See was the Publishers Weekly West Coast Correspondent for thirteen years, and her writing has appeared in Vogue, Self, and More, among other places. See was named the National Woman of the Year by the Organization of Chinese American Women in 2001. She is also the recipient of the Chinese American Museum’s History Makers Award and the Golden Spike Award from the Chinese Historical Society of Southern California. See is an active member of the Los Angeles arts community, where she served as guest curator for an exhibition on the Chinese American experience at the Autry Museum of Western Heritage and helped develop and curate their Family Discovery Gallery. She also curated the inaugural exhibition for the grand opening of the Chinese American Museum in Los Angeles.

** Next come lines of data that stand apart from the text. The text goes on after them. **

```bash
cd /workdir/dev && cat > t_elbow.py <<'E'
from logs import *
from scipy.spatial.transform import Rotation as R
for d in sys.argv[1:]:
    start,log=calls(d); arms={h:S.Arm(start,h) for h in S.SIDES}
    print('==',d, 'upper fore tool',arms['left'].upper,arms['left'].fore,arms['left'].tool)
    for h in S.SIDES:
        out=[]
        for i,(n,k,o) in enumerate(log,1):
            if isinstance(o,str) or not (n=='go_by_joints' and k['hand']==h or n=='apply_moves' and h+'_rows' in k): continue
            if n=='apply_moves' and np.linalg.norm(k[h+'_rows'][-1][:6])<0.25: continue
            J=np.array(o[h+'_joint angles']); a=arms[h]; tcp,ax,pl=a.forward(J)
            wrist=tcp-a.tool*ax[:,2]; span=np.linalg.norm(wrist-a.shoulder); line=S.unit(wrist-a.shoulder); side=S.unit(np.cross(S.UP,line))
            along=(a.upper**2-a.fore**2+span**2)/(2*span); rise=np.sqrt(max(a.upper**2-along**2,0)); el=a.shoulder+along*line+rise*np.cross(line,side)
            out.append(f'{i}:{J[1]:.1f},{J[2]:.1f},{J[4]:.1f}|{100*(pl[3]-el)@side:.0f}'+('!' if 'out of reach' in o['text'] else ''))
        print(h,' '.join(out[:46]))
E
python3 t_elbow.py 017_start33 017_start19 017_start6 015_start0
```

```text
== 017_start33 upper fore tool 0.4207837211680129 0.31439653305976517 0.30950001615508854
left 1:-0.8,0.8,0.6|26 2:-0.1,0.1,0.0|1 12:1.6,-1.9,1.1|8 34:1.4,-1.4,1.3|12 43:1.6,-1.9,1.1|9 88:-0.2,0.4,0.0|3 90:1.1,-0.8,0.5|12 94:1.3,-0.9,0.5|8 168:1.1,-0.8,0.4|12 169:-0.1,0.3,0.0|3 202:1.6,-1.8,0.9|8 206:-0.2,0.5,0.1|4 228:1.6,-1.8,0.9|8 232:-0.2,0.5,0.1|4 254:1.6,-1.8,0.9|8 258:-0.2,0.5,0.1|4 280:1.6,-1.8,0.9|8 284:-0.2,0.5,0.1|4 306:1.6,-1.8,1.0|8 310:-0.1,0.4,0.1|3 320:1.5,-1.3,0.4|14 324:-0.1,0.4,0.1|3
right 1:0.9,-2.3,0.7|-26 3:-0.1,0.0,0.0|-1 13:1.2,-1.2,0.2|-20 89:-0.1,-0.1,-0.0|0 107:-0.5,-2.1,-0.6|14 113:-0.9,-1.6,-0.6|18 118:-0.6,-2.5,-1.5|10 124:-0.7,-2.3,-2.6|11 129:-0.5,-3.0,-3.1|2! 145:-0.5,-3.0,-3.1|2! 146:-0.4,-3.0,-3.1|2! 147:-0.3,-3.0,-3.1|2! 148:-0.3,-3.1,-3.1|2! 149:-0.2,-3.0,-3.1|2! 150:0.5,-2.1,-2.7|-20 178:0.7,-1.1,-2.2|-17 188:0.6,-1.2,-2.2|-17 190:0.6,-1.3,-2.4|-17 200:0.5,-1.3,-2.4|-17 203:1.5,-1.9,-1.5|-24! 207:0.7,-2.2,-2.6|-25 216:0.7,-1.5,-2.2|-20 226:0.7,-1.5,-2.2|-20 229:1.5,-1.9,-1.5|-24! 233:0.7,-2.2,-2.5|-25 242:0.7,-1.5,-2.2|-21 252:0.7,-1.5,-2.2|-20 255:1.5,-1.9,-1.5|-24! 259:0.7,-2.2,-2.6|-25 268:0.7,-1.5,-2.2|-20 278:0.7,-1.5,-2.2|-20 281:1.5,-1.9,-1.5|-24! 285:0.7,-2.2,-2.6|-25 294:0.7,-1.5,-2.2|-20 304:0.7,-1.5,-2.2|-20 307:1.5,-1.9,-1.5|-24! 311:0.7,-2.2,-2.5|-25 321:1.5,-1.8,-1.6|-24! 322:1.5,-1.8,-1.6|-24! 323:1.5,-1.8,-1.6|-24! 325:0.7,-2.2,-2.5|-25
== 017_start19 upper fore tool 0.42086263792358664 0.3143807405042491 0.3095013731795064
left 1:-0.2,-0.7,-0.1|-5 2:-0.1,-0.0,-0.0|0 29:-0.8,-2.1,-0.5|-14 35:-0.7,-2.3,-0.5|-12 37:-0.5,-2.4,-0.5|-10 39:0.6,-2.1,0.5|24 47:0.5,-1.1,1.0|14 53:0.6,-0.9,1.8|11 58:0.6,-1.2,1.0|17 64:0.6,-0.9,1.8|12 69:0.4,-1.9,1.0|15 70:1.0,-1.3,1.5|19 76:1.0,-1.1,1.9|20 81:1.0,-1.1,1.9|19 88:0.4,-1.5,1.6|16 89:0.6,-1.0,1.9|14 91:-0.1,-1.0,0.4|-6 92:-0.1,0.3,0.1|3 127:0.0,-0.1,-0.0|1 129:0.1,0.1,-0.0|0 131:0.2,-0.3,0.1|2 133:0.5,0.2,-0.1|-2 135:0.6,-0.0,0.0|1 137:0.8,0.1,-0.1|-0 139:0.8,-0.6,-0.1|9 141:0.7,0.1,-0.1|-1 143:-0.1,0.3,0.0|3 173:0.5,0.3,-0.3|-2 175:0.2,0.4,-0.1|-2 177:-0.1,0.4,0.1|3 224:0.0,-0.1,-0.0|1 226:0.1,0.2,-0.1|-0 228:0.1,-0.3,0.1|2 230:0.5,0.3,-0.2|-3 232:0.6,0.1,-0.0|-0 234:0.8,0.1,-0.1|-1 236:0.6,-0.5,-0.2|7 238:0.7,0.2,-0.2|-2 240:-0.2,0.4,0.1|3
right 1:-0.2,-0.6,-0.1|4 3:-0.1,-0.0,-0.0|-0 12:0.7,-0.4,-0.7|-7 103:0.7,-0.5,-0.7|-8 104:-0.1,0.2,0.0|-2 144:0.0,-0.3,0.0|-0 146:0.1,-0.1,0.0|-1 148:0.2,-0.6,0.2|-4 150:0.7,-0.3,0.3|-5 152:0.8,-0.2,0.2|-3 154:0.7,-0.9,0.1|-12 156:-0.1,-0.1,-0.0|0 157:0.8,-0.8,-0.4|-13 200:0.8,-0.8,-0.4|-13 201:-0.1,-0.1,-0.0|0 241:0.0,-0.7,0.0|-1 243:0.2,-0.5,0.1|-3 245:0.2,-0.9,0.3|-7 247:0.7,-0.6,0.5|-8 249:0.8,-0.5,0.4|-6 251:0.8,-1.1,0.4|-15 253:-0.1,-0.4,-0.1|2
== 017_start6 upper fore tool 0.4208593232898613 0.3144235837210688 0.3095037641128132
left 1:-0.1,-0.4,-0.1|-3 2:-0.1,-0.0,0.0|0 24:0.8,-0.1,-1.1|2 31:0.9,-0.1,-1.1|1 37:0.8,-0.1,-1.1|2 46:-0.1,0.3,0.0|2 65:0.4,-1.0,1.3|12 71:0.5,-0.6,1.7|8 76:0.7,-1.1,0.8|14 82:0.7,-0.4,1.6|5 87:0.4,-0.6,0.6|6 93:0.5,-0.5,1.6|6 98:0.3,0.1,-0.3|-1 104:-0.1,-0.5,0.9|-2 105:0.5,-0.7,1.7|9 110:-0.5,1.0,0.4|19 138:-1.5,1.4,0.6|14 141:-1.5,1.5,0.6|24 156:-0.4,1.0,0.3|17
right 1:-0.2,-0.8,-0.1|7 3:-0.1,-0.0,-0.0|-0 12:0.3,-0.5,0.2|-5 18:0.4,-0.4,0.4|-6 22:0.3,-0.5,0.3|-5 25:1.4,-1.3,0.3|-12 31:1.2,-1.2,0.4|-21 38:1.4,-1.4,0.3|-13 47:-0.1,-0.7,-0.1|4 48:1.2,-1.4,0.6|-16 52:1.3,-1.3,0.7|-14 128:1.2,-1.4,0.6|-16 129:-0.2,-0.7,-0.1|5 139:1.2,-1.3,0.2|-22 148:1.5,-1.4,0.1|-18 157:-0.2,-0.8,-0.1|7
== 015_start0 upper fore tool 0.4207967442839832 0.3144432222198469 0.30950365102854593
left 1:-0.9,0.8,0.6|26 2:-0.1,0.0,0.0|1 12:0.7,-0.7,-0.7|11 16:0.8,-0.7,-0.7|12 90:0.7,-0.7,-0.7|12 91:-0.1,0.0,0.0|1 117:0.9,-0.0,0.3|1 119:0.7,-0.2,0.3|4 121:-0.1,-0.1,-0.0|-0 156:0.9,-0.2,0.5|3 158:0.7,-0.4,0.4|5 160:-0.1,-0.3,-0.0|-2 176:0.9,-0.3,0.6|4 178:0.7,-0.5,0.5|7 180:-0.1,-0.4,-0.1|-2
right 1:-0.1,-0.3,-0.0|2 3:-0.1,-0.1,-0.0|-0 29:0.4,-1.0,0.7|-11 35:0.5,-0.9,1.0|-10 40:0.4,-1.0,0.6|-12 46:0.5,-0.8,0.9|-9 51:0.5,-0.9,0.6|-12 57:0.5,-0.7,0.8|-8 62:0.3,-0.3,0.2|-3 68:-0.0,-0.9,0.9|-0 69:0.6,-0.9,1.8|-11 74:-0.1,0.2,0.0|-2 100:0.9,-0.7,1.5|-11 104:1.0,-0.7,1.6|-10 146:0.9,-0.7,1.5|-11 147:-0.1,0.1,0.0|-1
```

Chitra Banerjee Divakaruni is an award-winning and bestselling author, poet, activist, and teacher of writing. Her work has been published in over fifty magazines, including the Atlantic Monthly and the New Yorker, and her writing has been included in over fifty anthologies, including The Best American Short Stories, the O.Henry Prize Stories, and the annual Pushcart Prize anthology. Her books have been translated into twenty-nine languages, including Dutch, Hebrew, Bengali, Russian, and Japanese, and many of them have been used for campus-wide and city-wide reads. Several of her works have been made into films and plays.
Born in Kolkata, India, Divakaruni came to the United States for her graduate studies, receiving a master’s degree in English from Wright State University in Dayton, Ohio, and a PhD from the University of California, Berkeley. Divakaruni currently teaches in the nationally ranked creative writing program at the University of Houston, where she is the Betty and Gene McDavid Professor of Creative Writing. Divakaruni has judged several prestigious awards, such as the National Book Award and the PEN Faulkner Award. She is, herself, the winner of a number of awards, including the American Book Award. She lives in Houston with her husband Murthy and has two sons, Anand and Abhay.